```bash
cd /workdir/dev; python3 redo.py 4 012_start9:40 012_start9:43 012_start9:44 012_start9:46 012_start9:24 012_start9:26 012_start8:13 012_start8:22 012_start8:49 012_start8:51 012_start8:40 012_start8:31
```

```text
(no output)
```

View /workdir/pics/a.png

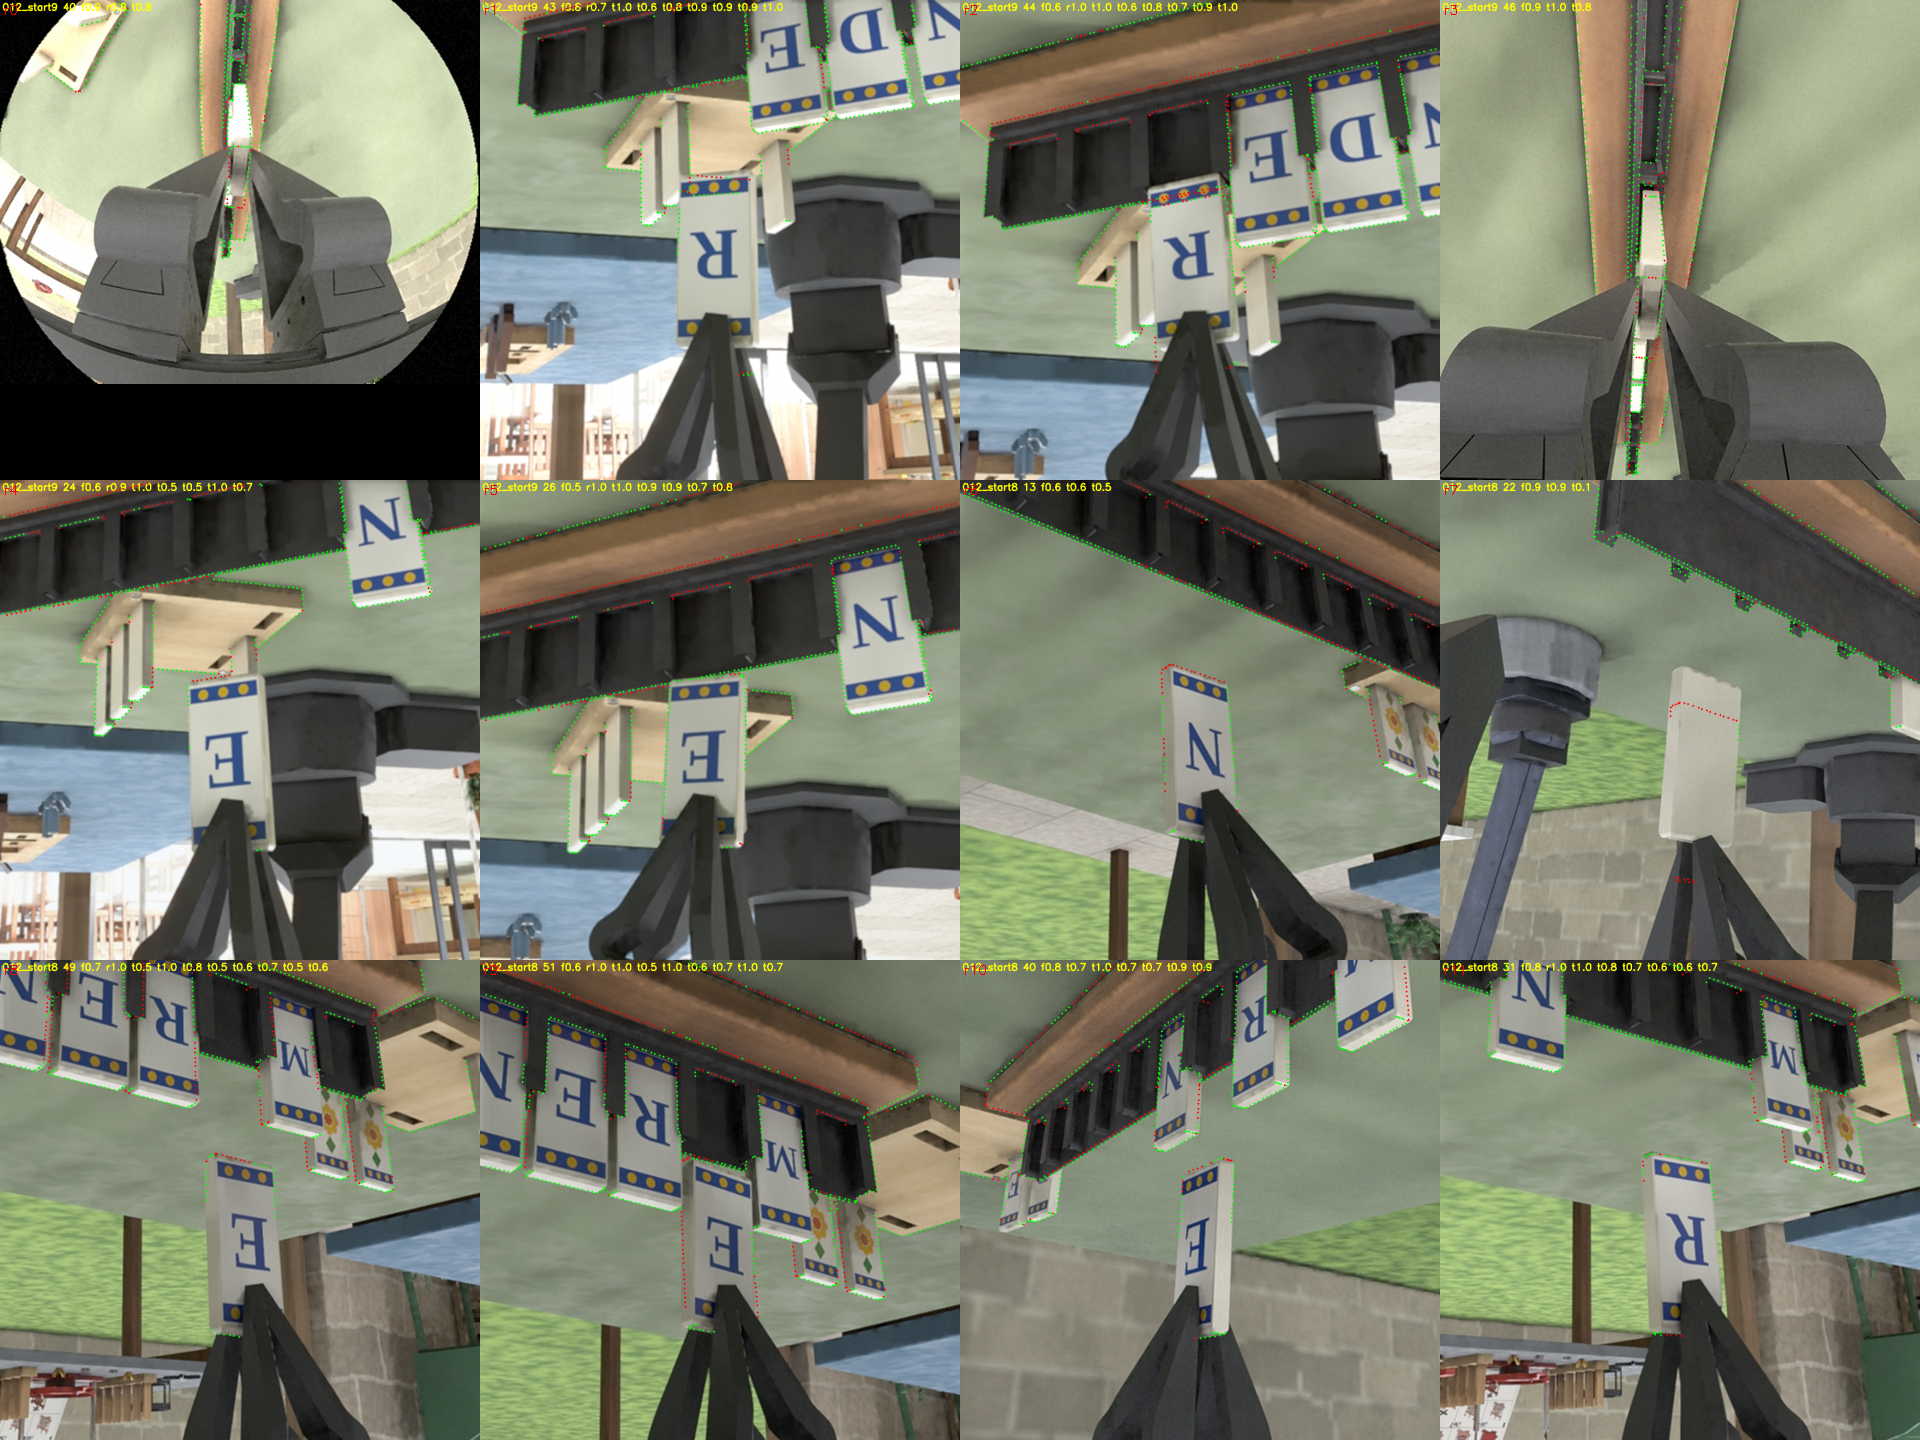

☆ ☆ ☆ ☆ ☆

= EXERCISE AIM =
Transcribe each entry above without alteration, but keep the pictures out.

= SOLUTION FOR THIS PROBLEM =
```bash
cd /workdir/dev; python3 redo.py 4 012_start9:40 012_start9:43 012_start9:44 012_start9:46 012_start9:24 012_start9:26 012_start8:13 012_start8:22 012_start8:49 012_start8:51 012_start8:40 012_start8:31
```

```text
(no output)
```

View /workdir/pics/a.png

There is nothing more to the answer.